Objective: To review changes in the epidemiology, course, and outcome of bacteraemia caused by Pseudomonas aeruginosa.
Design and setting: A retrospective, descriptive study of consecutive cases of P. aeruginosa bacteraemia occurring at a university teaching hospital.
Patients and methods: Between January 1980 and December 1989, 164 patients were admitted to Westmead Hospital with P. aeruginosa bacteraemia. Patients in whom there was no clinical evidence of sepsis were excluded from analysis leaving a cohort of 152 patients. Hospital records were reviewed and details of demography, clinical features, therapy, and outcome were recorded.
Results: One hundred and fifty-five episodes of P. aeruginosa bacteraemia were recorded at an average rate of 0.39 per 1000 admissions per year. The respiratory and pancreatobiliary tracts were the most common sources of the bacteraemia. Pancreatobiliary disease, independent of an underlying malignancy or immunosuppression, emerged as a previously undescribed risk factor for pseudomonal bacteraemia (incidence of 3.0 episodes per 1000 hospital admissions for patients with this disease). The crude mortality rate was 52%; 35% was attributable to pseudomonal bacteraemia. Factors identified as being independently associated with an increased mortality included hypotension, age of 60 years or older, and the presence of an underlying malignancy. Combination therapy with an antipseudomonal penicillin and an aminoglycoside confers a significant survival advantage independent of underlying neutropenia.
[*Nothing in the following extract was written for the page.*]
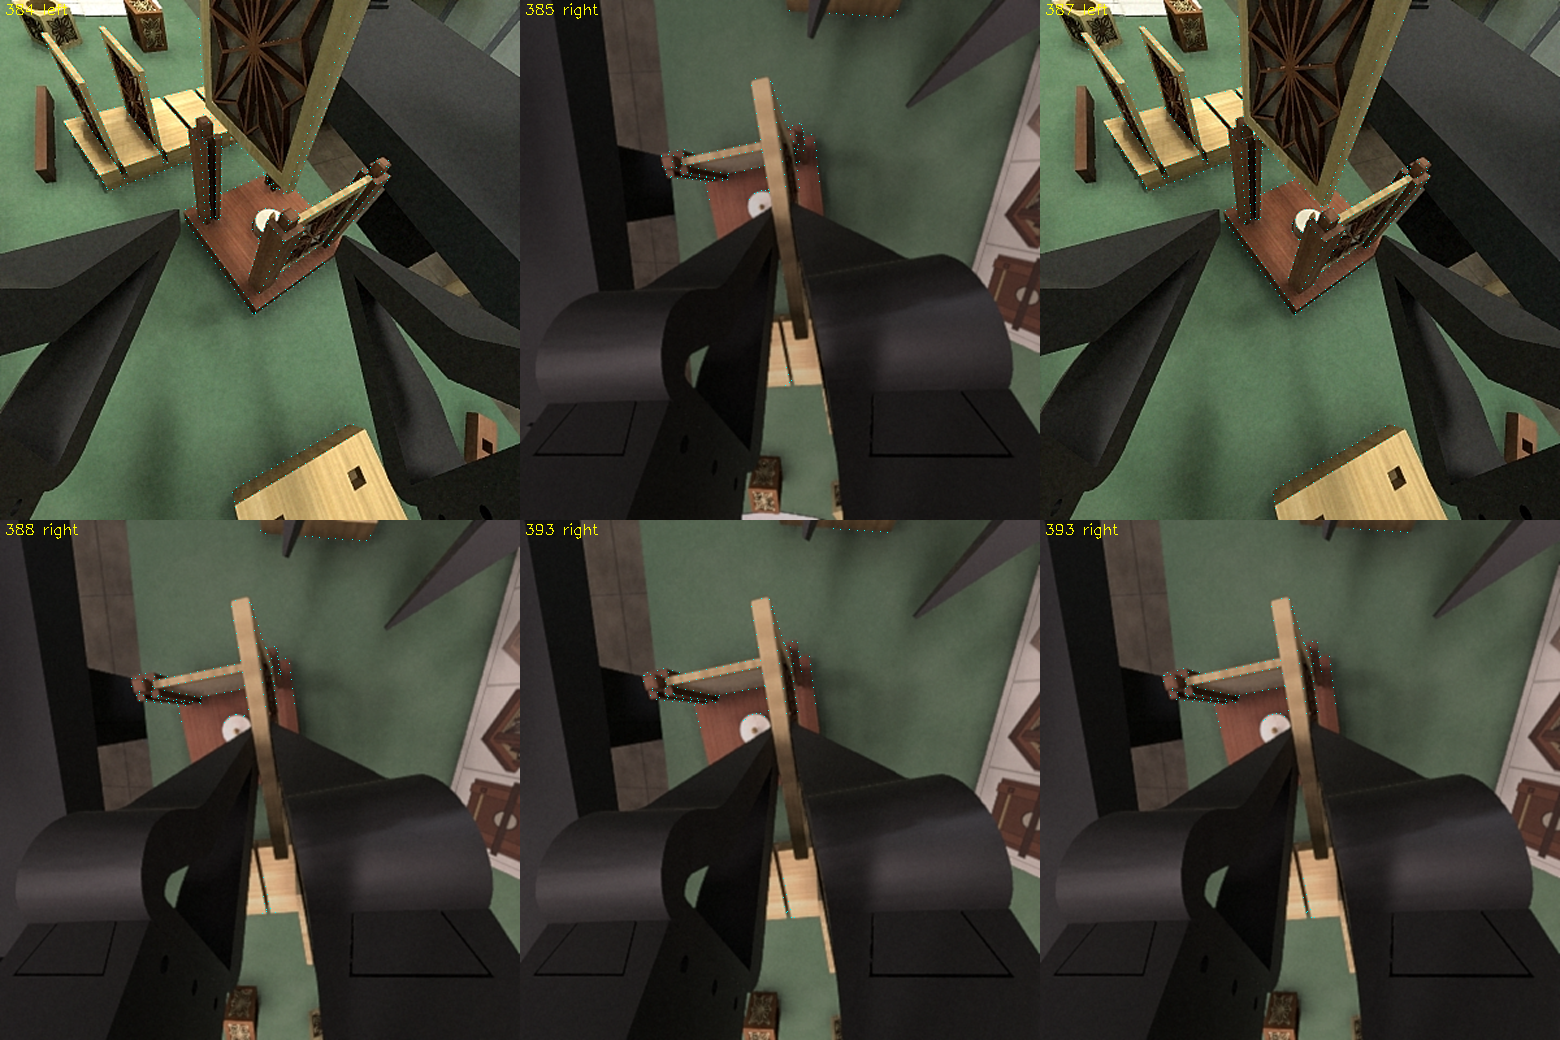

Conclusions: Bacteraemia caused by P. aeruginosa remains an important cause of morbidity and mortality. Pancreatobiliary disease represents a new risk factor for P. aeruginosa bacteraemia, independent of an underlying malignancy or immunosuppression. It may be prudent to consider P. aeruginosa as a cause of sepsis in these circumstances, especially if there has been instrumentation of the biliary tree. Hypotension, age of 60 years or older, and the presence of an underlying malignancy were independently associated with significantly increased mortality. Appropriate antibiotic therapy consisting of an antipseudomonal beta-lactam in addition to an aminoglycoside resulted in a significant decrease in mortality compared with the use of an aminoglycoside alone, not only in the study population as a whole, but also in patients without neutropenia.